Josef Fritzl, the Austrian accused of raping and imprisoning his daughter, kept his ailing mother locked in an attic room with bricked-up windows until her death, according to leaked court reports.
The Austrian newspapers Kronen Zeitung and Österreich have published accounts of Fritzl's interviews with a forensic psychiatrist in which he says he incarcerated his mother - who he blames for his actions - in the attic of her own house shortly before he locked up his daughter.
The retired engineer and property developer said it was revenge for the abuse he claims she inflicted upon him.
Fritzl's mother died in 1980. By then, Fritzl had begun building the concrete dungeon that would imprison his daughter, Elisabeth.
Fritzl is awaiting trial for raping and incarcerating Elisabeth for 24 years in a purpose-built prison beneath his home in the town of Amstetten. He faces charges of sexual abuse, incest, coercion and manslaughter.
He fathered seven children with Elisabeth, now 42, during her years of captivity. One of the children, a baby boy called Michael, died shortly after birth and it is alleged Fritzl disposed of the body in an incinerator.
The confessions were made to Dr Adelheid Kastner, an Austrian prison psychiatrist who is assessing the 73-year-old's mental state during six in-depth sessions before Fritzl's trial, which is expected to start in January.
This week, Austrian newspapers reported Fritzl describing how his abusive relationship with his mother fed his life as a rapist.
"She never showed me any love, she beat me and kicked me until I was on the floor and bleeding," he said. "I felt so weak and humiliated. I never got a kiss from her or even a hug although I tried very hard to please her. The only thing she did with me was go to church.
"She beat me and kicked me until I was lying on the floor bleeding. I had a horrible fear from her. She kept insulting me and told me I was a Satan, a criminal, a no-good."
Reports revealed that Fritzl's mother raised him alone after a bitter divorce. Fritzl claims he was isolated from other children and was an "alibi child"– his mother only had him to prove to her husband she was not sterile.
According to Fritzl, he moved into the Amstetten house in 1959 soon after he married his wife, Rosmarie.

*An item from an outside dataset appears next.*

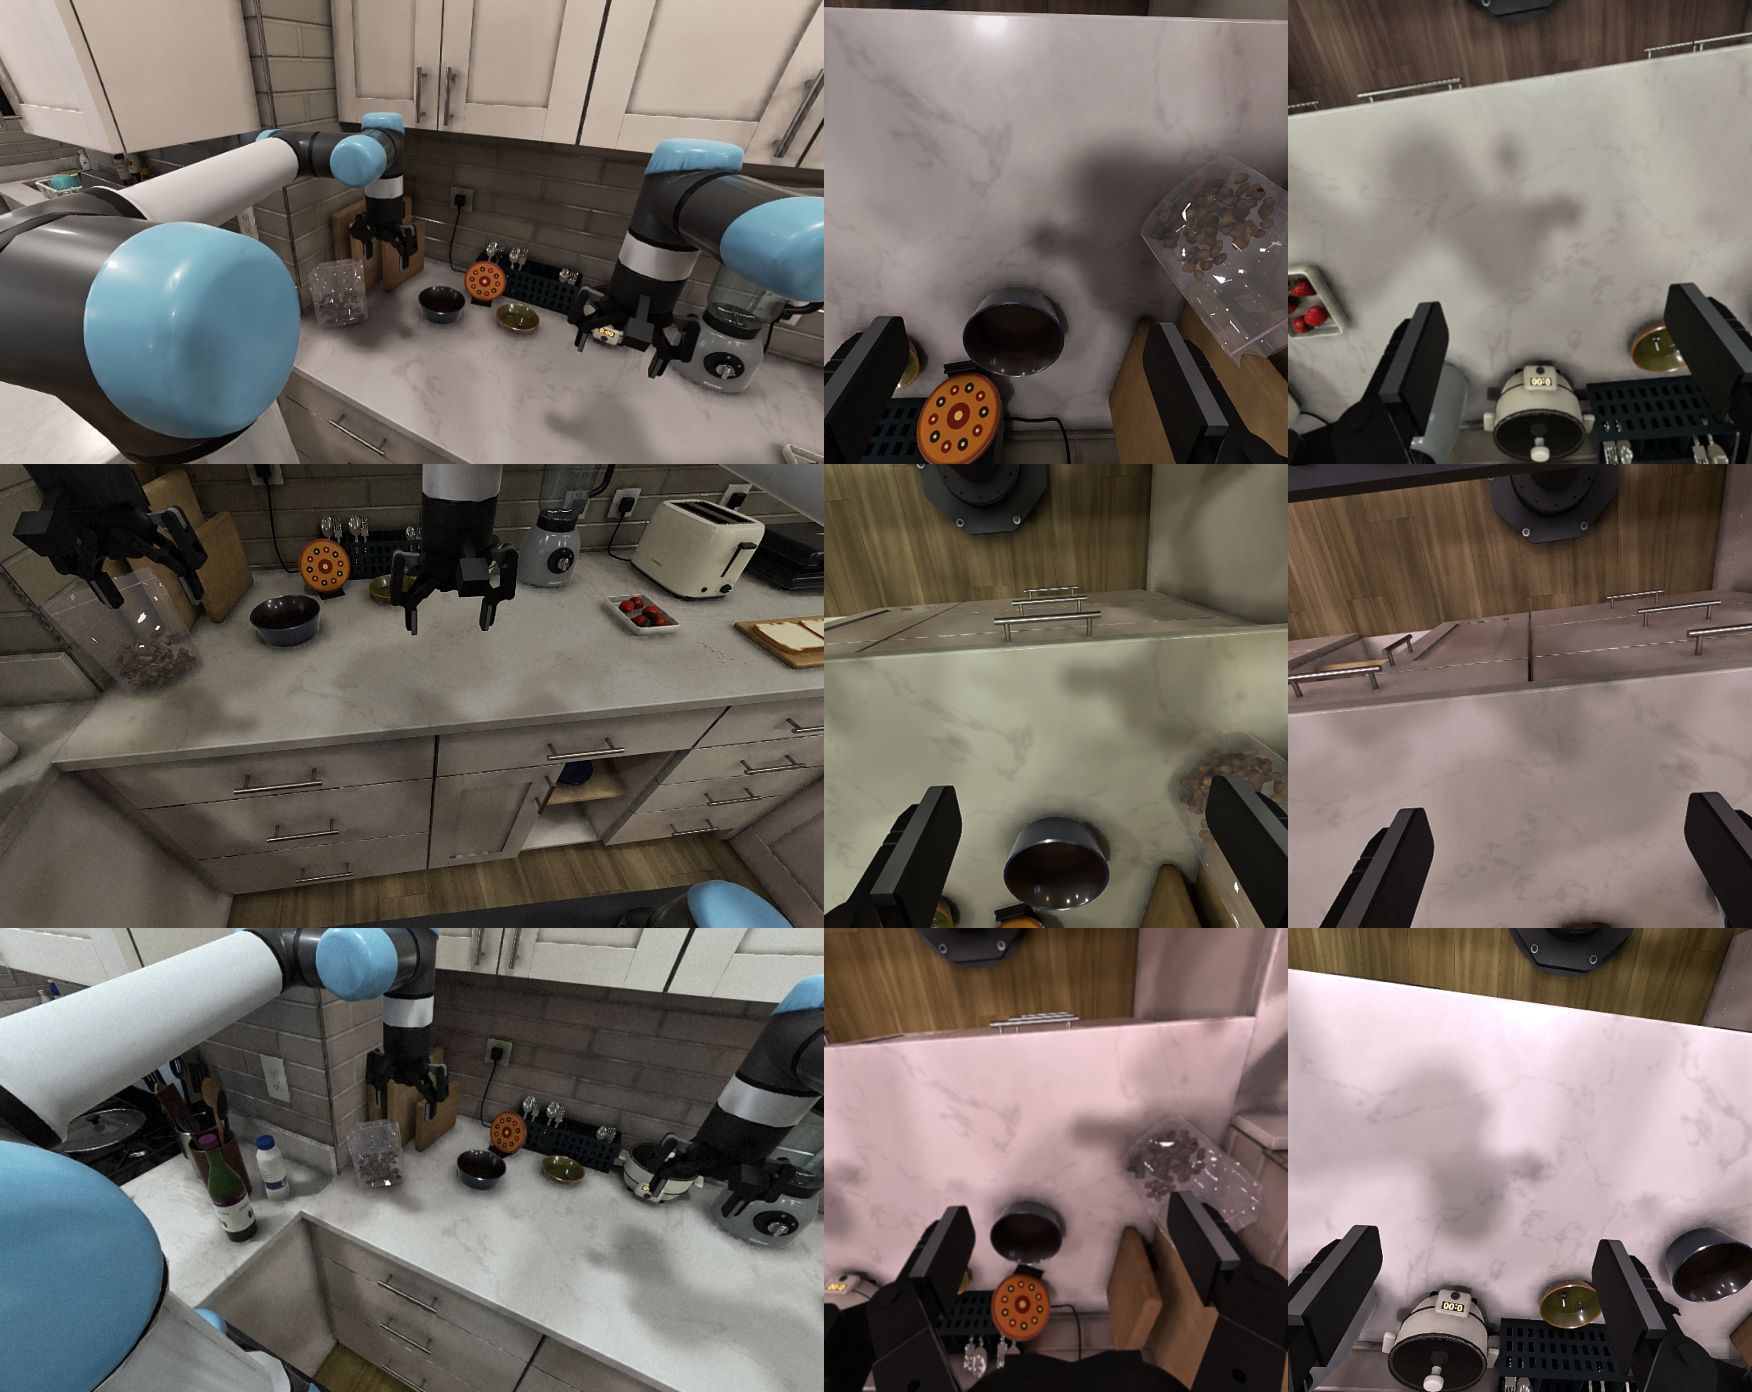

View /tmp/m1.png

His mother moved into the house with them and Kastner was told how their roles gradually reversed with Fritzl's mother coming to fear her son.
It is unknown how long his mother was kept in a room without daylight, but Austrian newspapers speculate it could have been for up to 20 years.
In the leaked confidential report, the psychiatrist declared Fritzl as sane and fit for trial despite suffering from a "severe combined personality disorder" and "a sexual disorder".
In the first of the leaked accounts in Austrian newspapers, Fritzl said: "I have realised that I had a mean streak. For someone who was born to be a rapist, I have managed to contain myself for a relatively long period."
He allegedly hatched his plan to incarcerate his daughter, Elisabeth, while he was in prison for rape.
In 1967 he was sentenced to 18 months in prison for brutally raping a 24-year-old woman at knifepoint in her home.
Kastner writes that Fritzl devised the "ideal solution" to his deranged fantasies after he was released from prison. He decided to lock up his daughter in the cellar so that he could "live out" his "evil side" while leading a seemingly normal life in the flat upstairs.
Kastner came to the conclusion when dissecting the personality of Fritzl that the electrician managed to distance himself from what he was doing by never looking his victim in the face when he raped her.
"He was not only incredibly able to lead a double life but also managed to maintain a triple life without any problems," she wrote, indicating that Fritzl played down the gravity of his crimes in his mind.
"Mr Fritzl resembles a volcano: under the surface that appears almost banal there is an evil streak. He is torn apart by his desires that he cannot master."
Three children aged 12 to 15 whom Fritzl fathered with Elisabeth lived in the large upstairs apartment with him and his wife, Rosemarie, 69. Their other three siblings, aged five to 19, were kept in the cellar with their mother, never seeing the light of day until they were freed by police on April 26 this year.
Fritzl believed himself to be a good father to his incestuous family, he told the psychiatrist, and took them games and celebrated birthdays and Christmas with them.
It is believed Fritzl will try to use his claims of his own alleged childhood abuse to explain his actions towards his daughter.
Kastner concluded in her report that Fritzl was cold-blooded and calculating.
"His narcissism combines with the lack of empathy and contributes to the exploitative way of turning others into instruments of satisfying his own needs. There is also a noticeable ability or tendency to 'modify' reality according to his own wishes," she wrote.